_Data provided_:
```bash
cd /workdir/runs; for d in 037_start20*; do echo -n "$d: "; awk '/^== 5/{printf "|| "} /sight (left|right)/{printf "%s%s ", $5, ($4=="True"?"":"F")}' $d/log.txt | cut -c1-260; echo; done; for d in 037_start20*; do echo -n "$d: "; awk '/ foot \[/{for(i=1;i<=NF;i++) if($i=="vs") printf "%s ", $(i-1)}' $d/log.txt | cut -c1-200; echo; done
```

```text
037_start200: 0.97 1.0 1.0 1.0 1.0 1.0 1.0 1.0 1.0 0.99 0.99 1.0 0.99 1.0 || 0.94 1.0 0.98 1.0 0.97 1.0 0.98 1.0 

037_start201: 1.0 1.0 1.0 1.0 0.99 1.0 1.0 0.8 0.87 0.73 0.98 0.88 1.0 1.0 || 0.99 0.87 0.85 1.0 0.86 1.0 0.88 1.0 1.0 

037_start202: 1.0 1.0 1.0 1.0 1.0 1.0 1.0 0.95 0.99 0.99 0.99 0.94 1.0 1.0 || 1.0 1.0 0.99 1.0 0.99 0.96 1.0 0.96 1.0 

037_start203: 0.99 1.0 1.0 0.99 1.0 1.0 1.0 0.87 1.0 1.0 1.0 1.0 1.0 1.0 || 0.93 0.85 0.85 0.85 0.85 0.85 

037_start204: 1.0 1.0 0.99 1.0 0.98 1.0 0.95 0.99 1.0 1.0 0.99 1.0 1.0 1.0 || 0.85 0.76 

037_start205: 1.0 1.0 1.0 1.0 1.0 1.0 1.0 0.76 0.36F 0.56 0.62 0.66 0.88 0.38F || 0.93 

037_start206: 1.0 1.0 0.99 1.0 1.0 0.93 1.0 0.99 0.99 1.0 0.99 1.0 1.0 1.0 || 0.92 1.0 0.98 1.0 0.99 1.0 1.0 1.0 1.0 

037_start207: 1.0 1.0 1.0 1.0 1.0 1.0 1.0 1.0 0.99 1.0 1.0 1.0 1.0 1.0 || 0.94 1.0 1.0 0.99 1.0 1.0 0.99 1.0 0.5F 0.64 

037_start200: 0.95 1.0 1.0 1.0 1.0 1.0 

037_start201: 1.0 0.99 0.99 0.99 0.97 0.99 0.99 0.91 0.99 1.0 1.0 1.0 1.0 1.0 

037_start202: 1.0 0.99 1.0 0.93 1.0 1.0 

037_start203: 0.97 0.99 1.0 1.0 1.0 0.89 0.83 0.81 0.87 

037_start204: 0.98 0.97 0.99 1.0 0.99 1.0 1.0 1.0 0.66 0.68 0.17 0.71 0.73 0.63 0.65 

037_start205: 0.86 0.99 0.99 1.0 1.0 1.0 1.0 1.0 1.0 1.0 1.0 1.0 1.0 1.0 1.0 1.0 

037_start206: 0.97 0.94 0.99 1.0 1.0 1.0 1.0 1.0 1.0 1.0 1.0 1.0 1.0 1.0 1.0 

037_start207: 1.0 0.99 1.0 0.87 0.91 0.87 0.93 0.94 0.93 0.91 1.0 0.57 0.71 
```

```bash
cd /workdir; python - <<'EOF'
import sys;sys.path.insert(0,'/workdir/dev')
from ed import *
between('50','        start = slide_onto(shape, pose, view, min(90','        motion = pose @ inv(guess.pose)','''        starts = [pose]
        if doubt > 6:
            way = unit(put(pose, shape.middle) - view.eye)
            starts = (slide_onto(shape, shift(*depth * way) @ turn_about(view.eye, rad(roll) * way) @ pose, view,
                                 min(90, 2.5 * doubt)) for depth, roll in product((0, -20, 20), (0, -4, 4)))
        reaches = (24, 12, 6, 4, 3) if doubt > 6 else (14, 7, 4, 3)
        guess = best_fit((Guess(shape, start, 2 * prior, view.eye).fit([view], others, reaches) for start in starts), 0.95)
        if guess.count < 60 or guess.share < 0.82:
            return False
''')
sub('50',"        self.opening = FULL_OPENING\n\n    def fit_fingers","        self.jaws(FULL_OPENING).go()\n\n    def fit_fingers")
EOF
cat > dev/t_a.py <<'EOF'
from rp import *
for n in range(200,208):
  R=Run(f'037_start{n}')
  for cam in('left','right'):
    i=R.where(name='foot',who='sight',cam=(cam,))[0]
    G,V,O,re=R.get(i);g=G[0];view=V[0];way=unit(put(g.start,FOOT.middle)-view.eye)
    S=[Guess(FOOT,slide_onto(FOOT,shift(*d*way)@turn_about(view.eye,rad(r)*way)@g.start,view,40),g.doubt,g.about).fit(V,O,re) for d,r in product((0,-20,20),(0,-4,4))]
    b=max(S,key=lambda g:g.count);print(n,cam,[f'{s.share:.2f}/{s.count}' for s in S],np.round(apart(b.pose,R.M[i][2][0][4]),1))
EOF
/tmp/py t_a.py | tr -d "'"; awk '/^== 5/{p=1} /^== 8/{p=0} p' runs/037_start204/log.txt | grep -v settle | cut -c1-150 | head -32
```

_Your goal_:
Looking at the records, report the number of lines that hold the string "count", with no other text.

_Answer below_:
2